KRA officers take taxpayers through the iTax. FILE PHOTO | NMG

What you need to know:

  • KRA should look at developing direct market interventions that will empower users to get paid faster.

Nothing in this world can be said to be certain, except death and taxes. I moderated a panel at the 4th Annual Tax Summit that looked at technology as an enabler where in collaboration with others, explored new frontiers for revenue collection and administration.

It was welcome that the Kenya Revenue Authority (KRA) has an active strategy, innovation and risk department that engages with associations like the Kenya Association of Manufacturers and the Kenya Private Sector Alliance. However an invisible bottom exists that needs to be activated for balanced tax inclusivity.

The gig economy, e-commerce and adoption of cryptocurrencies now add to the complex, albeit slightly handled task of bringing more into the taxation fold. From the conversation, I distilled two must-do actions by the taxman vis-à-vis their mandate and ambitious targets in the medium to long term.

The first is to adopt an open innovation mindset, with the key agenda of opening up iTax and complementing systems to third parties via robust and secure application programming interfaces.

This will empower independent software houses to officially embed tax compliance across all manner of consumer-facing applications, creating seamless experiences primary of which are attribution, submission and claims; which can then be only a single click away.

The second is to become an ally to the individuals hustling and active in the gig economy plus mSME operatives. The move here is simple; address a key pain point. Ranking high for those in this pool is the common situation of being invoice-rich but cash-poor.

KRA should look at developing direct market interventions that will empower users to get paid faster. I imagine the authority as a payments mediator with deep integrations to all banks and mobile money platforms, as an unbiased third-party on commercial transactions both big and small. Smart contracts that would ensure prompt payment will more than likely endear the authority to many.

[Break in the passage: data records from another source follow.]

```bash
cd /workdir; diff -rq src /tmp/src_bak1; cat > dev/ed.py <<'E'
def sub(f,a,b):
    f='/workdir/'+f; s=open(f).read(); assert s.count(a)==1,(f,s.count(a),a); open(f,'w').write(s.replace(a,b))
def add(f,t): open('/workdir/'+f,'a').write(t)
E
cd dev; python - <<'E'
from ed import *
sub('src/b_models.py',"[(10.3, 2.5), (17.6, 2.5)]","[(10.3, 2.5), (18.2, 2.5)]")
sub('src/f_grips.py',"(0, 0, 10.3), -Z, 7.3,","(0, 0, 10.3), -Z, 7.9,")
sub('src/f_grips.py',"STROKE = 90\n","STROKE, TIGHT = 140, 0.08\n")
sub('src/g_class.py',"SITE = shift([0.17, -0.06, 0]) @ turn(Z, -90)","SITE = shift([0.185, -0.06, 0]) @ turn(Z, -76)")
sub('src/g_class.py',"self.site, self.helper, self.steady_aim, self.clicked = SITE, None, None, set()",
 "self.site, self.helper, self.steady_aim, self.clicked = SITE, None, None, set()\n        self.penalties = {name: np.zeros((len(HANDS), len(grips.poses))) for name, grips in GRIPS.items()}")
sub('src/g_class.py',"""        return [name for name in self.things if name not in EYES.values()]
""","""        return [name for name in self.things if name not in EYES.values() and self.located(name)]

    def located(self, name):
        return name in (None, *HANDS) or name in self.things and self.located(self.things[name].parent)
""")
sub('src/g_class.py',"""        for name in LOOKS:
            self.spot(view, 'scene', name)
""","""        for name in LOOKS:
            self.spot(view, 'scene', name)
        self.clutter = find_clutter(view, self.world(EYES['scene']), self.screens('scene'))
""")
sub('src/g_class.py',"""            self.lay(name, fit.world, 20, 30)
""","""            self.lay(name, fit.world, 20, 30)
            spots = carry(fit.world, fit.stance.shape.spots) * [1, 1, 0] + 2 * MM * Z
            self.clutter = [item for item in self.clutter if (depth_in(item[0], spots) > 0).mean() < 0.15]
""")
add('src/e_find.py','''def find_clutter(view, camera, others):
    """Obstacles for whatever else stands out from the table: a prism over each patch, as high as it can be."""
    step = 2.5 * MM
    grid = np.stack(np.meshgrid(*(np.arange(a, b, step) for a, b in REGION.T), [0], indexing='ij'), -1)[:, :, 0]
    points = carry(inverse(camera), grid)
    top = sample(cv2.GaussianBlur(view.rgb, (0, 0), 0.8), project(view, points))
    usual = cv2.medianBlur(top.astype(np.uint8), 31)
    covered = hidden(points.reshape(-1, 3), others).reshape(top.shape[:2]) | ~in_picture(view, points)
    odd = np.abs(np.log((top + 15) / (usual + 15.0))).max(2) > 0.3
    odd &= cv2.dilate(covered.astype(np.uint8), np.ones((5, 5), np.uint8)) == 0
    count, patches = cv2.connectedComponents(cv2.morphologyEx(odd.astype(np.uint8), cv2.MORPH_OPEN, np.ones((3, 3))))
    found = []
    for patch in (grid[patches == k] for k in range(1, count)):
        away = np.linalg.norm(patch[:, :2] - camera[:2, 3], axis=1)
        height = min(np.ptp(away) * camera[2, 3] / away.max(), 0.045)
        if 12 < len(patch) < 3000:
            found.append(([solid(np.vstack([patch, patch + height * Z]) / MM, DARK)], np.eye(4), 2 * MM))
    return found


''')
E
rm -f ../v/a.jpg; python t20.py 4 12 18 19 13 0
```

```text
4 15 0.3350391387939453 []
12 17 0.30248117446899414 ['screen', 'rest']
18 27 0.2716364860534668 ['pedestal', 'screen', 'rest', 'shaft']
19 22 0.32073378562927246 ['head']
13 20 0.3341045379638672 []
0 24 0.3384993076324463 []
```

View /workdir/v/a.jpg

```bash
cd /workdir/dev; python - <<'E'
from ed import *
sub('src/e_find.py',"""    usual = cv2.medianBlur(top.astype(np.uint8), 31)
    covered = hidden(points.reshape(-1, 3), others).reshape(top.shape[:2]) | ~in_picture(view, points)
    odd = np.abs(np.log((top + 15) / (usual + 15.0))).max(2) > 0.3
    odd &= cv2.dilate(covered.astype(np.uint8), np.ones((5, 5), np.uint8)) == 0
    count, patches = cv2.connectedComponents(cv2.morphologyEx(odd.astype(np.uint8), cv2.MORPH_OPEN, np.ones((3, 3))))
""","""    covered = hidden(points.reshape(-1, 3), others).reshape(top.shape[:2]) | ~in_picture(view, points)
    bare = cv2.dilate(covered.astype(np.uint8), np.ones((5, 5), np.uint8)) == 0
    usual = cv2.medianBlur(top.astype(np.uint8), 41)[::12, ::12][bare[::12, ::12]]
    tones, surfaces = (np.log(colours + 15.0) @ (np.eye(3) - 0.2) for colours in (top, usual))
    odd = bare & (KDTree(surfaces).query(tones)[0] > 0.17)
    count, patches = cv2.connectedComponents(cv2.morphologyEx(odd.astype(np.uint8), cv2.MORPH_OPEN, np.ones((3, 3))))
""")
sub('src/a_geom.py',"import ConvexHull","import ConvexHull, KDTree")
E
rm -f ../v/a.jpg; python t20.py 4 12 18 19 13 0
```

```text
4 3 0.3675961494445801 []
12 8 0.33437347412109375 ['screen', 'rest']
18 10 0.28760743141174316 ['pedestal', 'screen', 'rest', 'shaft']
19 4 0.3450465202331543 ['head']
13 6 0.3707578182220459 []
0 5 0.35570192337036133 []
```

How about having its own SaaS accounting platform offered for free, activated and mapped to every new tax account automatically with ready payment rails similar to what banks and others in the fintech space are working to provide?

By changing tack, providing additional value and reimagining the relationship with the addressable market beyond that of collector, the KRA can make short work of its targets while empowering the government to perhaps ease the net individual or business tax burden.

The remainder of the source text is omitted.